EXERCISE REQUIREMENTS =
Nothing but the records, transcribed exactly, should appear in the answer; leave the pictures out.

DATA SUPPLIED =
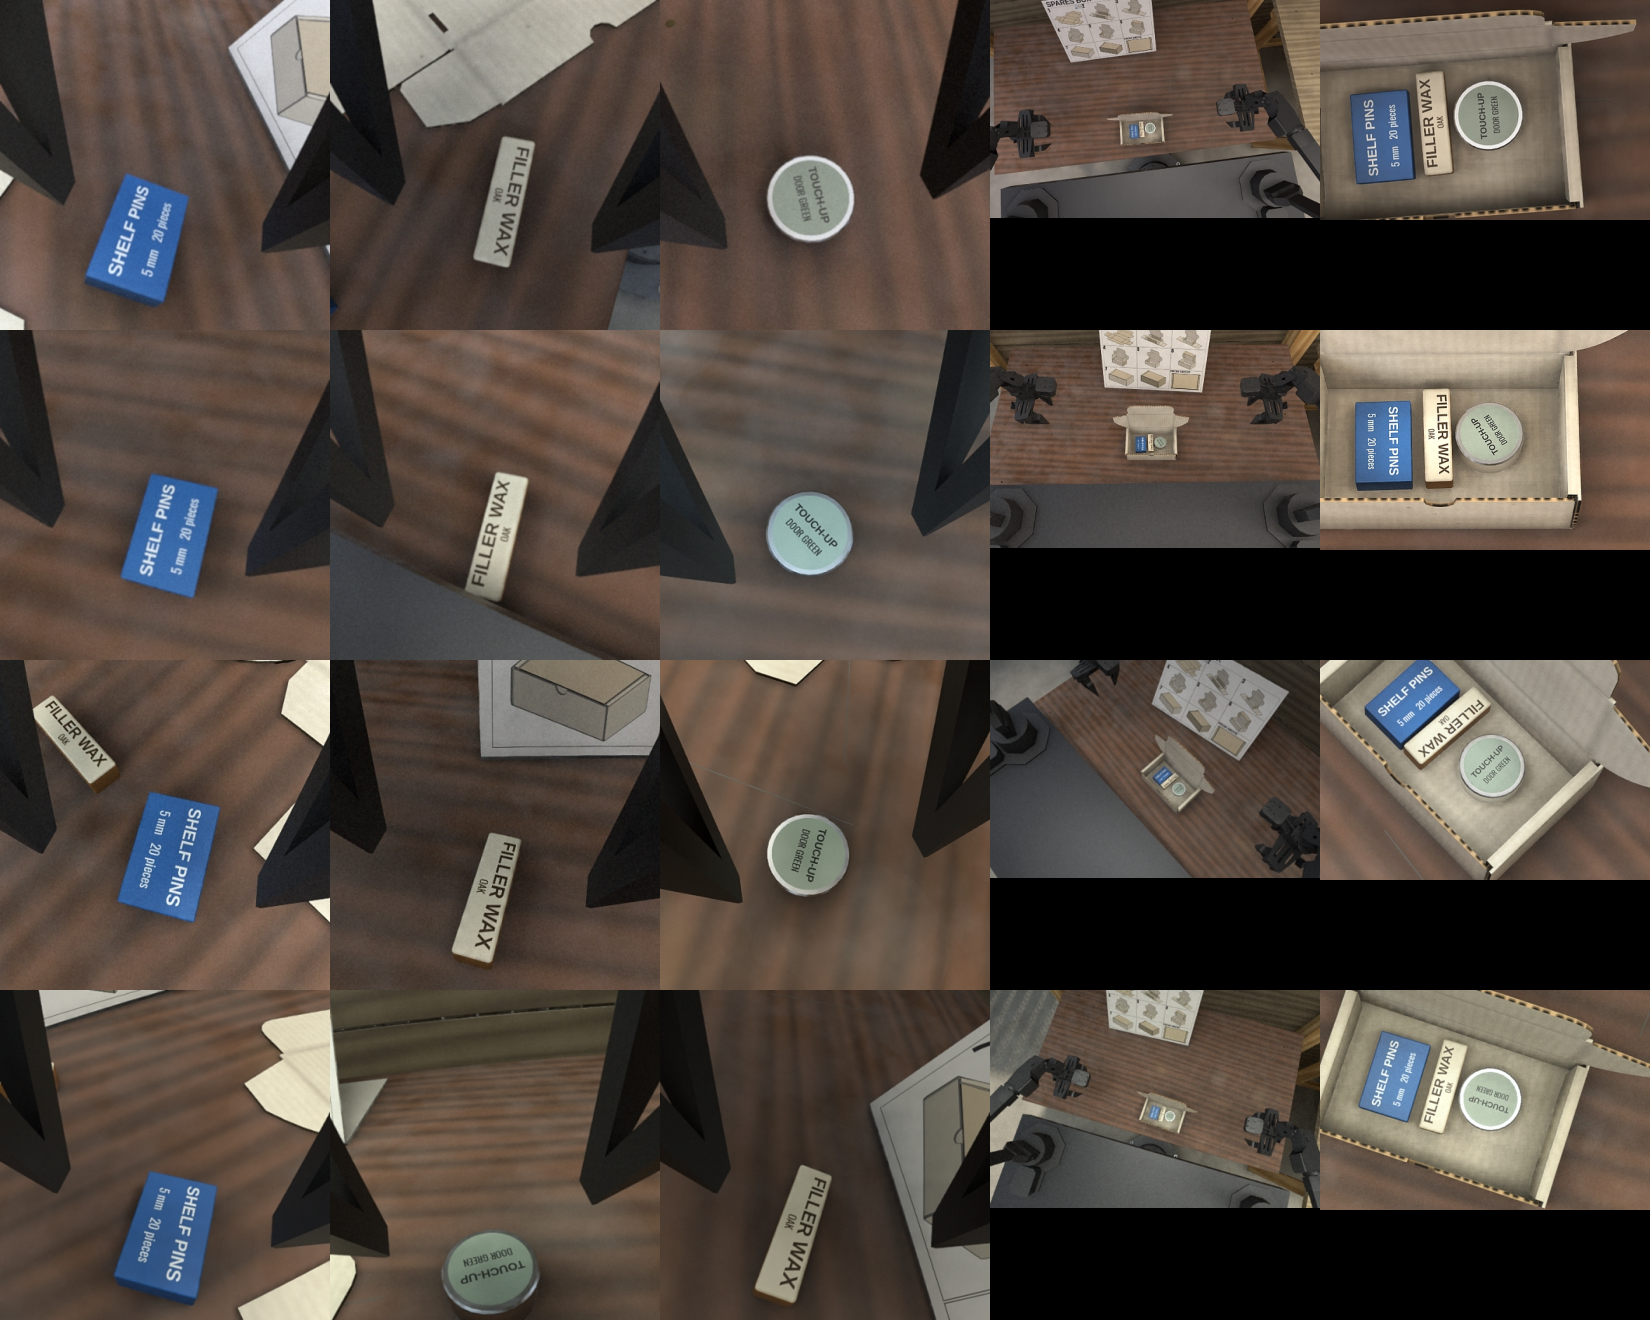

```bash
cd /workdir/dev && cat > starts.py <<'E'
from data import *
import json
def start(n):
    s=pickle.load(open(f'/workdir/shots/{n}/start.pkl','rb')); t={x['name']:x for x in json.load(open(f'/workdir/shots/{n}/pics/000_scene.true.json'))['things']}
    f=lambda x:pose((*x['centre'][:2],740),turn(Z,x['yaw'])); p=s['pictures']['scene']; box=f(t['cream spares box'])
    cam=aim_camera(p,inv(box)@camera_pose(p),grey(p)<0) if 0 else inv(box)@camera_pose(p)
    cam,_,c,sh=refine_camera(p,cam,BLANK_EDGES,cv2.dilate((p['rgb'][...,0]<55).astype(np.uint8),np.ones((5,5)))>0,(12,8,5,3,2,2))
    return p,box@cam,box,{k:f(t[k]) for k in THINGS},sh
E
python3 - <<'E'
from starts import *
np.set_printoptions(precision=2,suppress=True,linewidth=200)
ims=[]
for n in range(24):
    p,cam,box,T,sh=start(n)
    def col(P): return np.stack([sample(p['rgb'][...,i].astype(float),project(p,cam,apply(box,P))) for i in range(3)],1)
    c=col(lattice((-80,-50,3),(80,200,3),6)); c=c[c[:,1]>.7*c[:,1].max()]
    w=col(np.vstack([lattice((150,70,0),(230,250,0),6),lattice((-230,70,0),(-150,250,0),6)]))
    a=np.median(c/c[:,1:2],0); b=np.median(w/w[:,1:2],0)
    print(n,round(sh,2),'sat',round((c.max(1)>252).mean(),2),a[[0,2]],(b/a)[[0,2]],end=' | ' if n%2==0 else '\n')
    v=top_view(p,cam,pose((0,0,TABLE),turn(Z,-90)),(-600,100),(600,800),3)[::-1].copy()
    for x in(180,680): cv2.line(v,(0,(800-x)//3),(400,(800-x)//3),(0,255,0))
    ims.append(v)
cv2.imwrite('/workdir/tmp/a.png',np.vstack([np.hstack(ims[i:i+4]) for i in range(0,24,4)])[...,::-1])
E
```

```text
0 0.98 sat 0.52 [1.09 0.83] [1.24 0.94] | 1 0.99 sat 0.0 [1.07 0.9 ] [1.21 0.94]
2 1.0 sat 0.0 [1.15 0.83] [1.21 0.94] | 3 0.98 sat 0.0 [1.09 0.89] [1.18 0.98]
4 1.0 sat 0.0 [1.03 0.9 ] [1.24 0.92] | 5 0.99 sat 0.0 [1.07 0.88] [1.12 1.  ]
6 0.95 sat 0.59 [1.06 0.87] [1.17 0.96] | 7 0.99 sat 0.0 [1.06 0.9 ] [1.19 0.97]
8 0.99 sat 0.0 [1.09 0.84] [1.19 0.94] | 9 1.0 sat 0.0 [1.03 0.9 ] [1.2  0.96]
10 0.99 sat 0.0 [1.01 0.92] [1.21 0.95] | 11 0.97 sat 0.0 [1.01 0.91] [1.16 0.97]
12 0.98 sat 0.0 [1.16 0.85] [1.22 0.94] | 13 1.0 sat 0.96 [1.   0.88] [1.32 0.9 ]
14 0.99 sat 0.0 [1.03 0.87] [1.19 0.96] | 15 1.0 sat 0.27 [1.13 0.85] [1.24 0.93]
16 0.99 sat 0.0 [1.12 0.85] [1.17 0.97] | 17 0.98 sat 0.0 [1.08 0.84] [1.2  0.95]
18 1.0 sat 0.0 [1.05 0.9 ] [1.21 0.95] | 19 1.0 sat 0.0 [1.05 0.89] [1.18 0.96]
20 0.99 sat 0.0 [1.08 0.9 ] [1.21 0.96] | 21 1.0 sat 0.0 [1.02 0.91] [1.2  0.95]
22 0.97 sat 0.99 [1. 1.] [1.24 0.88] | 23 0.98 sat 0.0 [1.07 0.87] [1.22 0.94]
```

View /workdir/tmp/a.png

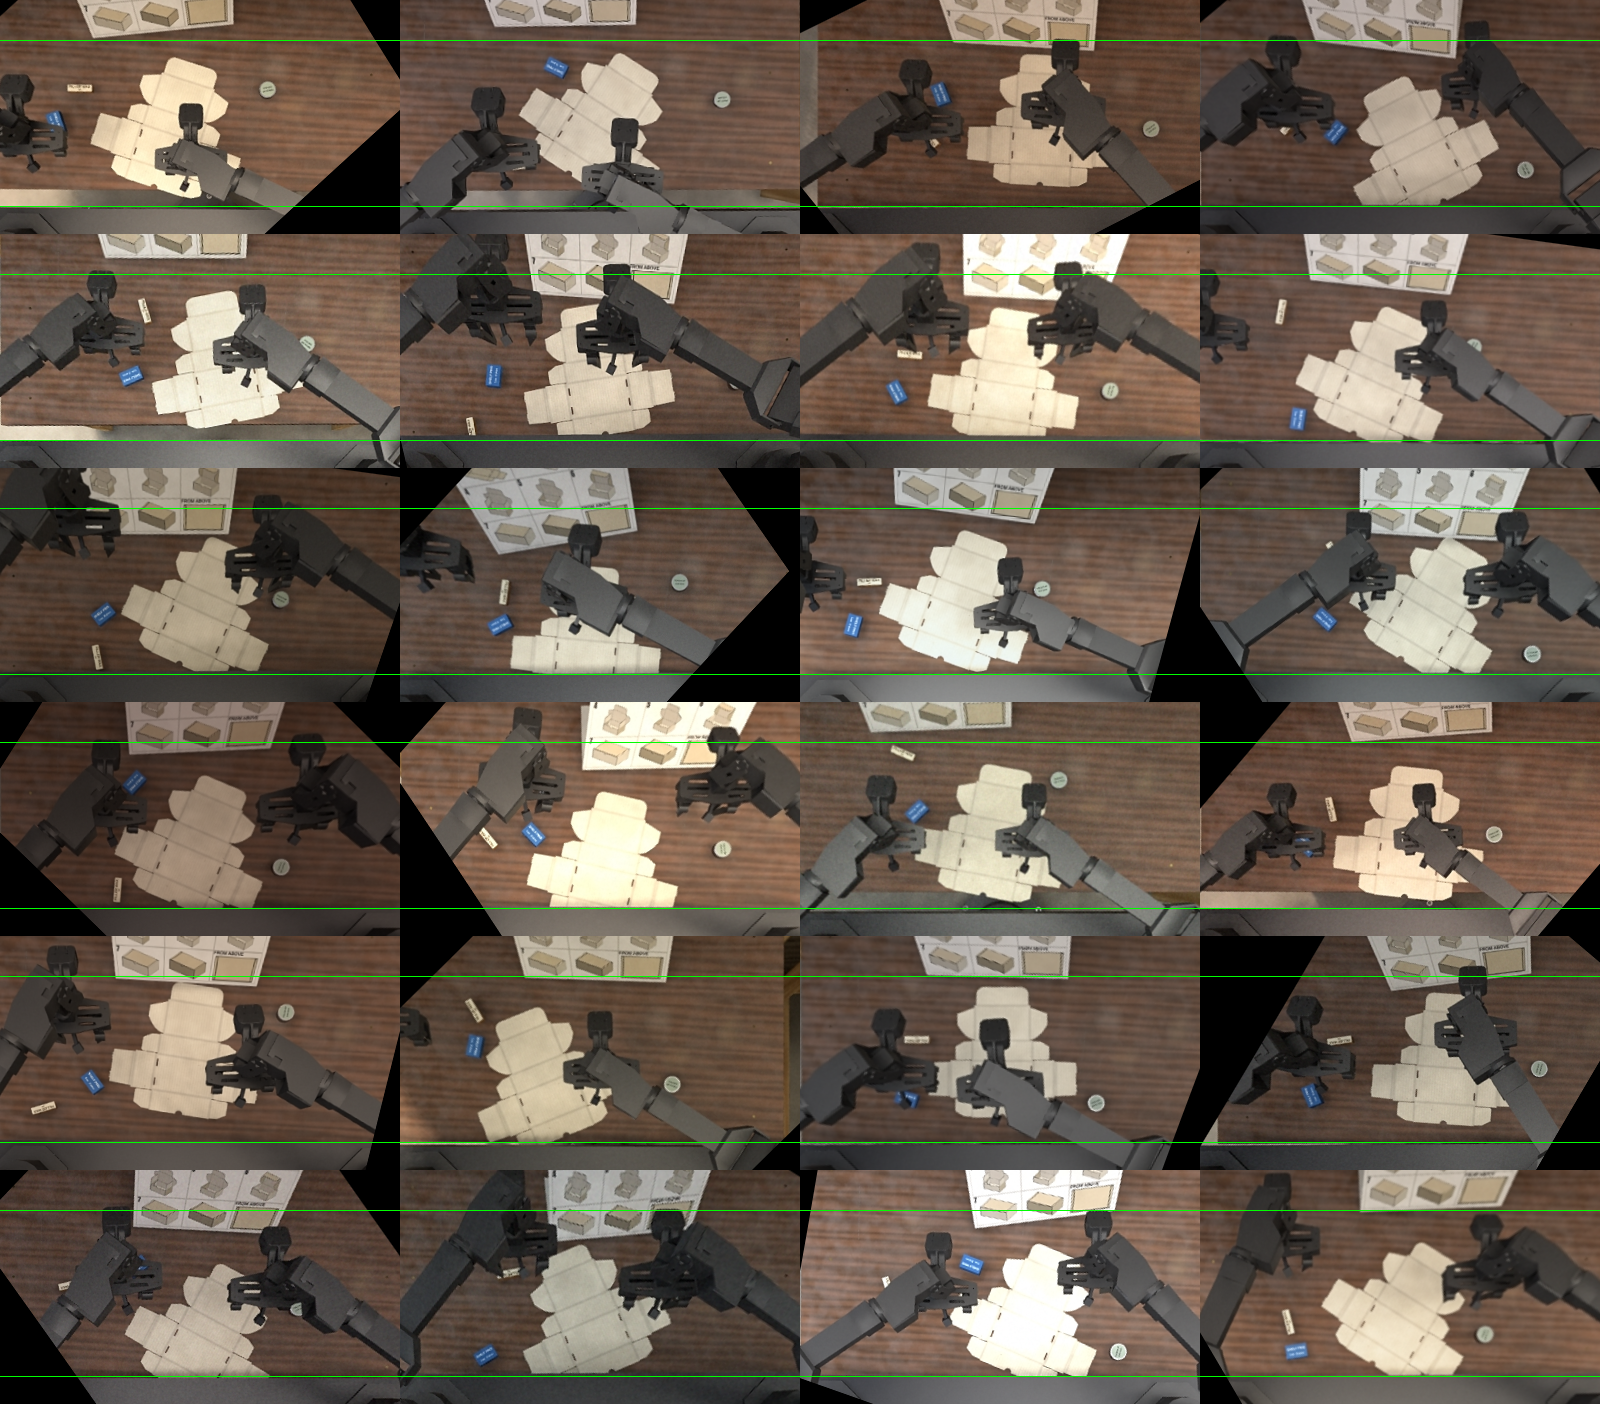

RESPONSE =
```bash
cd /workdir/dev && cat > starts.py <<'E'
from data import *
import json
def start(n):
    s=pickle.load(open(f'/workdir/shots/{n}/start.pkl','rb')); t={x['name']:x for x in json.load(open(f'/workdir/shots/{n}/pics/000_scene.true.json'))['things']}
    f=lambda x:pose((*x['centre'][:2],740),turn(Z,x['yaw'])); p=s['pictures']['scene']; box=f(t['cream spares box'])
    cam=aim_camera(p,inv(box)@camera_pose(p),grey(p)<0) if 0 else inv(box)@camera_pose(p)
    cam,_,c,sh=refine_camera(p,cam,BLANK_EDGES,cv2.dilate((p['rgb'][...,0]<55).astype(np.uint8),np.ones((5,5)))>0,(12,8,5,3,2,2))
    return p,box@cam,box,{k:f(t[k]) for k in THINGS},sh
E
python3 - <<'E'
from starts import *
np.set_printoptions(precision=2,suppress=True,linewidth=200)
ims=[]
for n in range(24):
    p,cam,box,T,sh=start(n)
    def col(P): return np.stack([sample(p['rgb'][...,i].astype(float),project(p,cam,apply(box,P))) for i in range(3)],1)
    c=col(lattice((-80,-50,3),(80,200,3),6)); c=c[c[:,1]>.7*c[:,1].max()]
    w=col(np.vstack([lattice((150,70,0),(230,250,0),6),lattice((-230,70,0),(-150,250,0),6)]))
    a=np.median(c/c[:,1:2],0); b=np.median(w/w[:,1:2],0)
    print(n,round(sh,2),'sat',round((c.max(1)>252).mean(),2),a[[0,2]],(b/a)[[0,2]],end=' | ' if n%2==0 else '\n')
    v=top_view(p,cam,pose((0,0,TABLE),turn(Z,-90)),(-600,100),(600,800),3)[::-1].copy()
    for x in(180,680): cv2.line(v,(0,(800-x)//3),(400,(800-x)//3),(0,255,0))
    ims.append(v)
cv2.imwrite('/workdir/tmp/a.png',np.vstack([np.hstack(ims[i:i+4]) for i in range(0,24,4)])[...,::-1])
E
```

```text
0 0.98 sat 0.52 [1.09 0.83] [1.24 0.94] | 1 0.99 sat 0.0 [1.07 0.9 ] [1.21 0.94]
2 1.0 sat 0.0 [1.15 0.83] [1.21 0.94] | 3 0.98 sat 0.0 [1.09 0.89] [1.18 0.98]
4 1.0 sat 0.0 [1.03 0.9 ] [1.24 0.92] | 5 0.99 sat 0.0 [1.07 0.88] [1.12 1.  ]
6 0.95 sat 0.59 [1.06 0.87] [1.17 0.96] | 7 0.99 sat 0.0 [1.06 0.9 ] [1.19 0.97]
8 0.99 sat 0.0 [1.09 0.84] [1.19 0.94] | 9 1.0 sat 0.0 [1.03 0.9 ] [1.2  0.96]
10 0.99 sat 0.0 [1.01 0.92] [1.21 0.95] | 11 0.97 sat 0.0 [1.01 0.91] [1.16 0.97]
12 0.98 sat 0.0 [1.16 0.85] [1.22 0.94] | 13 1.0 sat 0.96 [1.   0.88] [1.32 0.9 ]
14 0.99 sat 0.0 [1.03 0.87] [1.19 0.96] | 15 1.0 sat 0.27 [1.13 0.85] [1.24 0.93]
16 0.99 sat 0.0 [1.12 0.85] [1.17 0.97] | 17 0.98 sat 0.0 [1.08 0.84] [1.2  0.95]
18 1.0 sat 0.0 [1.05 0.9 ] [1.21 0.95] | 19 1.0 sat 0.0 [1.05 0.89] [1.18 0.96]
20 0.99 sat 0.0 [1.08 0.9 ] [1.21 0.96] | 21 1.0 sat 0.0 [1.02 0.91] [1.2  0.95]
22 0.97 sat 0.99 [1. 1.] [1.24 0.88] | 23 0.98 sat 0.0 [1.07 0.87] [1.22 0.94]
```

View /workdir/tmp/a.png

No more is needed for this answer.